Copper prices reversed earlier gains to fall almost 1 percent on Friday, after data showed the US economy shed 131,000 jobs in July, roughly double the losses economists had expected. Benchmark copper on the London Metal Exchange closed at $7,370 a tonne from $7,400 a tonne at Thursday's close. The metal used in power and construction hit a low at $7,335.
US employment fell for a second straight month in July as more temporary census jobs ended, while private hiring rose less than expected, pointing to an anaemic economic recovery.
"The run-up that we have seen in prices over the past couple of weeks has been very much based on improved perceptions for the economic outlook," said Gayle Berry, analyst at Barclays Capital. "So it was always going to be vulnerable to any setbacks in the macro data flow - today illustrates that." Earlier this week, copper breached $7,500 a tonne to hit levels last seen late in April. Also in the spotlight is news that Chile's Codelco, the world's largest copper producer, expects China's copper demand to grow at 8 percent this year from last year, and at a similar pace next year.
China accounts for more than 30 percent of global copper consumption, estimated this year at around 19 million tonnes. "I don't think anybody thinks the slowdown in China is going to last for too long," said Dan Smith, analyst at Standard Chartered. "We've had a good run up, it wouldn't surprise me to see some consolidation after those gains."
Copper prices are up about 13 percent this quarter, when fears of sovereign default in the euro zone because of the debt crisis started to recede. Aluminium stocks also continued their descent. They stand at about 4.4 million tonnes from a record above 4.6 million tonnes in January. The metal used in transport and packaging has been bolstered by financing deals, which are said to have tied up about 70 percent of LME stocks.
Three-month aluminium was untraded at the close but last bid at $2,190 a tonne from $2,203 on Thursday and zinc, used to galvanise steel, ended at $2,129 from $2,097. Zinc earlier hit a $2,143, its highest since May 14.
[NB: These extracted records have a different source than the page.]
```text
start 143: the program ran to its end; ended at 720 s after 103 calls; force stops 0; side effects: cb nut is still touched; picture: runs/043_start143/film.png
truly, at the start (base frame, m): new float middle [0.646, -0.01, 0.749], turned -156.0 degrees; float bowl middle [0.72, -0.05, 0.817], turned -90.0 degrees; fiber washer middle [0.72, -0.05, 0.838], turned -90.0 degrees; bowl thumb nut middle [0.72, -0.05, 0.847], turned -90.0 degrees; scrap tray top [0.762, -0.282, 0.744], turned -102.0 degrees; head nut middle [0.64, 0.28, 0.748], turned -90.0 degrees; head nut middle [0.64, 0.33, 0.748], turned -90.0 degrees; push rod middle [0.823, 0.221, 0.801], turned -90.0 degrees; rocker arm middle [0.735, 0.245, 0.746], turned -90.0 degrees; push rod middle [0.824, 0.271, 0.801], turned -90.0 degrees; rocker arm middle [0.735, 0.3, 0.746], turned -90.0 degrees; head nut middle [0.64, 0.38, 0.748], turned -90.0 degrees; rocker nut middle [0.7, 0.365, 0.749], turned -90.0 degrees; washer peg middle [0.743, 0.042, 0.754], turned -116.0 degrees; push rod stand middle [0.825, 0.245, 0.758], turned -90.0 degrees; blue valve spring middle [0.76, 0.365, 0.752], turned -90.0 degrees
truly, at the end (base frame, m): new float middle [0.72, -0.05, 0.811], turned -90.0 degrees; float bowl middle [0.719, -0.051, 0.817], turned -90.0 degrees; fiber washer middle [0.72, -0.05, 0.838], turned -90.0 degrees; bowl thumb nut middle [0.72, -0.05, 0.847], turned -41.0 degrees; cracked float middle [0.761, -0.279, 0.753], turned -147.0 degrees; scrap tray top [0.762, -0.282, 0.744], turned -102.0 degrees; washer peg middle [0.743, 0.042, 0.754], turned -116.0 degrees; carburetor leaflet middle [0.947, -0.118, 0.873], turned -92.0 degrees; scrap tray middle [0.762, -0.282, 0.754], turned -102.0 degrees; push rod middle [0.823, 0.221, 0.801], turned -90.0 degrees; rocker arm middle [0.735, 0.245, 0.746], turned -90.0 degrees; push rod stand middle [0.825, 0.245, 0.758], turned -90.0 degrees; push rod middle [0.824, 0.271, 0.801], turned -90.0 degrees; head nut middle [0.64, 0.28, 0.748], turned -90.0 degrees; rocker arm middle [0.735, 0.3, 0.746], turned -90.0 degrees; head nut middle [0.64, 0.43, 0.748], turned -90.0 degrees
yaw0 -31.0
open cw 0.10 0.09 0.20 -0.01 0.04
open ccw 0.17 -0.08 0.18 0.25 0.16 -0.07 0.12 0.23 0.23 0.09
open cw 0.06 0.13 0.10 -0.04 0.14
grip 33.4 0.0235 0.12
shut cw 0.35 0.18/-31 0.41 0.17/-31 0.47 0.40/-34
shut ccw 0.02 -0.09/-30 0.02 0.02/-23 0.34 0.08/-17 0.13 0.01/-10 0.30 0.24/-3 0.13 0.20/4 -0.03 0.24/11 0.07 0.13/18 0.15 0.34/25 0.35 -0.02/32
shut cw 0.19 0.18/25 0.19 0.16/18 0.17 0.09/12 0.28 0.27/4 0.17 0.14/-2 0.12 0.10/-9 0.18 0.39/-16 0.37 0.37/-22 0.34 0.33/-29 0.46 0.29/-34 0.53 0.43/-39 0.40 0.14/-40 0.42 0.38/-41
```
Zinc cancelled warrants - material earmarked to leave LME warehouses - stood at more than 10 percent of total zinc stocks on Thursday compared with a level around 3 percent previously. Most of those cancelled warrants are in New Orleans and some traders think the material could be heading for Europe where premiums for physical have risen about 5 percent so far this quarter.
Stainless steel ingredient nickel touched $22,280 a tonne, its highest since May 24. It closed at $22,075 a tonne from $21,860 on Thursday. News that miner Lonmin Plc had been ordered by the South African government to stop selling nickel, copper and other offshoots of its platinum production due to a dispute over the prospecting rights helped push up prices, traders said. Tin was untraded but last bid at $20,725 a tonne from $20,475 and battery material lead ended at $2,165 from $2,185. Used in electrical solder, tin earlier touched a fresh two year high at $20,900.